The microbial bio-leather sneakers, built by Anne Marika Verploegh Chassé.

These microbial bio-leather sneakers, made in collaboration with Public School, New York, are on exhibition at the Montreal Museum of Fine Arts.

But there’s another element to this biomaterial: it’s inherently flame-retardant.

“The cool thing about nature is that it can take [two things] and give them the exact same material, but totally different properties by how it’s assembled. The same is true for cellulose. Nanocellulose is identical in chemical structure to plant cellulose, but the way it’s arranged gives it totally different properties,” Schiros told Sourcing Journal. “So even the untreated nanocellulose has a high degree of flame retardance and that’s because of what we call hierarchical assembly.”

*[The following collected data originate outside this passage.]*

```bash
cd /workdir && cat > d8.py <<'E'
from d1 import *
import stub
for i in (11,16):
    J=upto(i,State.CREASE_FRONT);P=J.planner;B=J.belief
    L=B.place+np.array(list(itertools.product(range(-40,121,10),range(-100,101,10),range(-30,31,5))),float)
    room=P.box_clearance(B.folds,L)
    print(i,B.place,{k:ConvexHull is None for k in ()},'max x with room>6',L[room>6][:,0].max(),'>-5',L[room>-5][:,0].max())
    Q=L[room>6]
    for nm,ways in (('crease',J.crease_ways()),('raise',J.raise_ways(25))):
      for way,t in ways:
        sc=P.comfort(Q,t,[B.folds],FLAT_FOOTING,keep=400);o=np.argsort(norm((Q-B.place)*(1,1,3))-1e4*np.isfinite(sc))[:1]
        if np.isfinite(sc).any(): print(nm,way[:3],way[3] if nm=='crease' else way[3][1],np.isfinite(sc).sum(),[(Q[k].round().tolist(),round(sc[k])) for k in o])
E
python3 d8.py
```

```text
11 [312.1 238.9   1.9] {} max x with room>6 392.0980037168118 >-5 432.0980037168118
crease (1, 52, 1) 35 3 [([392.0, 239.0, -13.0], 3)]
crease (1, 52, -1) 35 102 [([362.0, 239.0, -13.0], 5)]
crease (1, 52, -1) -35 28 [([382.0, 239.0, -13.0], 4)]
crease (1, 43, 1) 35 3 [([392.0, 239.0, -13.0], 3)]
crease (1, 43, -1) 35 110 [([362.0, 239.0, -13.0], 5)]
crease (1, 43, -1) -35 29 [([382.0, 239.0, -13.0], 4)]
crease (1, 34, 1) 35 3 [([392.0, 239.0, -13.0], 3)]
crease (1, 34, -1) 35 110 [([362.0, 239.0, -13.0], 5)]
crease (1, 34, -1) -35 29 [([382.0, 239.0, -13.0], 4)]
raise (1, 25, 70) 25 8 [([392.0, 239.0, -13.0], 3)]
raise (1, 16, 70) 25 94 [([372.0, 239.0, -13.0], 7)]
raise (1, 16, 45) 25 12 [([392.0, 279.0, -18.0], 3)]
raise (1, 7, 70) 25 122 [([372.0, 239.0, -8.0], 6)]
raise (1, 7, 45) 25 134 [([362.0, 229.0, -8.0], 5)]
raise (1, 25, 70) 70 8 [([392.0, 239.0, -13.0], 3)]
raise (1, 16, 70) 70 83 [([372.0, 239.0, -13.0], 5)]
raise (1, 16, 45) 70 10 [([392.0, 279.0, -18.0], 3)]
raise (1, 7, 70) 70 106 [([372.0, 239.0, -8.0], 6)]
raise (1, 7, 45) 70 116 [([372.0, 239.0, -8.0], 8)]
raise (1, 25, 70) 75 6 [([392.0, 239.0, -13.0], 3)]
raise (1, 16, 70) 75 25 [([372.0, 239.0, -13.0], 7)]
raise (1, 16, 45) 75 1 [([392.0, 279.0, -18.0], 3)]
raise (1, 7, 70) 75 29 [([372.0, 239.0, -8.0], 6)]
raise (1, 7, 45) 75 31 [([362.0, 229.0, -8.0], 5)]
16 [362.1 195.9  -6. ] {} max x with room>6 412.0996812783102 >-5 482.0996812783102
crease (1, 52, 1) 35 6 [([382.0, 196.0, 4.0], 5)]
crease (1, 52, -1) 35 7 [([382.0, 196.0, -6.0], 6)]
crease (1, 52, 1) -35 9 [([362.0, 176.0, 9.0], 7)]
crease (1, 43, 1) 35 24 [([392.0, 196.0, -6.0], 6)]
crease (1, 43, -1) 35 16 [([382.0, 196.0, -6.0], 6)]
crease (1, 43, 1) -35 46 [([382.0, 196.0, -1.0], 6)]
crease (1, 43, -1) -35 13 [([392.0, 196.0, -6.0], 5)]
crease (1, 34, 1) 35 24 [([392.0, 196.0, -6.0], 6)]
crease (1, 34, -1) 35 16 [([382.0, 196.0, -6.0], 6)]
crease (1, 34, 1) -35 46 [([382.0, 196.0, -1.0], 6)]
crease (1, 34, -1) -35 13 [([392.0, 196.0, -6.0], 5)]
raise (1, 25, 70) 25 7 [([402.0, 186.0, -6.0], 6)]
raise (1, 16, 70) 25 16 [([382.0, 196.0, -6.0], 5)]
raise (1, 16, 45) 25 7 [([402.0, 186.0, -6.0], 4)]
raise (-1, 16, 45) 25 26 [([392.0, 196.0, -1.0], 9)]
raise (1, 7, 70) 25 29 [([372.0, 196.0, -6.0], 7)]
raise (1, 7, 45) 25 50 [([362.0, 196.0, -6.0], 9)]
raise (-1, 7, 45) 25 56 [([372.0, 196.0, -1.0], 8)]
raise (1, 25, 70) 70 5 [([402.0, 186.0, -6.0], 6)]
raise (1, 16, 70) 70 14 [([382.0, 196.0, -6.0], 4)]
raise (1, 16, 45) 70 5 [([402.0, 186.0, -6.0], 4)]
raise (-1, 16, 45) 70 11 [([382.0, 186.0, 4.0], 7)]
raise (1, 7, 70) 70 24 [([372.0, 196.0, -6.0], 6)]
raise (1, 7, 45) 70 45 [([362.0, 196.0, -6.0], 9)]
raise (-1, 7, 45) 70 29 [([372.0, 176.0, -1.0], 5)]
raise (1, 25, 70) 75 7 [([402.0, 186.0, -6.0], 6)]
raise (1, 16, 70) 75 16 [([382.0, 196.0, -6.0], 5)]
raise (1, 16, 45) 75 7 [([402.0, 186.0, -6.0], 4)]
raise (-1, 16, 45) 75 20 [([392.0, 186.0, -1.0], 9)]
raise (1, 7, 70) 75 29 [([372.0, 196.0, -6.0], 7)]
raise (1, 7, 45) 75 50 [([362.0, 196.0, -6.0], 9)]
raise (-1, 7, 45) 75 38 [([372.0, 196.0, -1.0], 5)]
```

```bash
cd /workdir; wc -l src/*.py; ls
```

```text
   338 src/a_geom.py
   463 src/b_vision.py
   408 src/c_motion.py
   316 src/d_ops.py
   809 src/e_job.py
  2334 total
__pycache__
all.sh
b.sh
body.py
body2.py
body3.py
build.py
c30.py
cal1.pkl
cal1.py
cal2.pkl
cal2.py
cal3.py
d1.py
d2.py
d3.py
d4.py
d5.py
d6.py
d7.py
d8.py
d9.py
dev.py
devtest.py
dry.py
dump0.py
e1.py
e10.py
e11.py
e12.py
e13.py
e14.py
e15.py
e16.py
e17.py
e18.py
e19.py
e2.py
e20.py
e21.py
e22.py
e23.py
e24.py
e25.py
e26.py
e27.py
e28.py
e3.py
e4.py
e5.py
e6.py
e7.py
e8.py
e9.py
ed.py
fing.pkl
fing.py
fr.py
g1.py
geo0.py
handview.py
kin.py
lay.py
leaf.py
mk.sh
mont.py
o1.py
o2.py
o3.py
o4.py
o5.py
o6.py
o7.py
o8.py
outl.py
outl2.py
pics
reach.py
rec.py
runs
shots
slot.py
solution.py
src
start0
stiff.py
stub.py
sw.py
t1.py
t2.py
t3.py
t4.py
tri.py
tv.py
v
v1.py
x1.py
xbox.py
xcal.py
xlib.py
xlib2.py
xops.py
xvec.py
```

In layman’s terms, the hierarchy is how it’s built, from the molecule up, and differences in that can change emergent properties dramatically. What’s particular about this material is that it comprises nanofibrils, Schiros explained, interlinked into a dense mesh. That nanofiber film grows at the liquid media-air interface until it covers the surface, and then another one grows, and so forth. This is where flame retardance comes into play: the densely packed mesh layers limit the oxygen’s (no pun intended) breathing room to ignite the fuel (aka, the cellulose) properly.

“The 2-D meshes are organized in this multilayer structure which mimics that of a multilayer flame-retardant structure,” Schiros said. “So even the untreated nanocellulose has a degree of flame retardance because of the way this bio-material self assembles from this bacteria. It’s pretty cool.”

Then there’s the paleo-inspired tanning treatment element, which adds phosphate groups that redirect the chemical pathway of combustion. So when you add a flame, the bio-leather doesn’t ignite.

“I think what the big lesson learned was that combining microbial bio-fabrication, bio-based green processing and waste-to-resource strategies for both dyeing and for sourcing raw materials produces a regenerative, high-performance textile with a dramatically reduced environmental impact,” Schiros said. “This is an order of magnitude lower environmental footprint; it’s got a 97 percent lower carbon footprint [than] vegan synthetic leather.”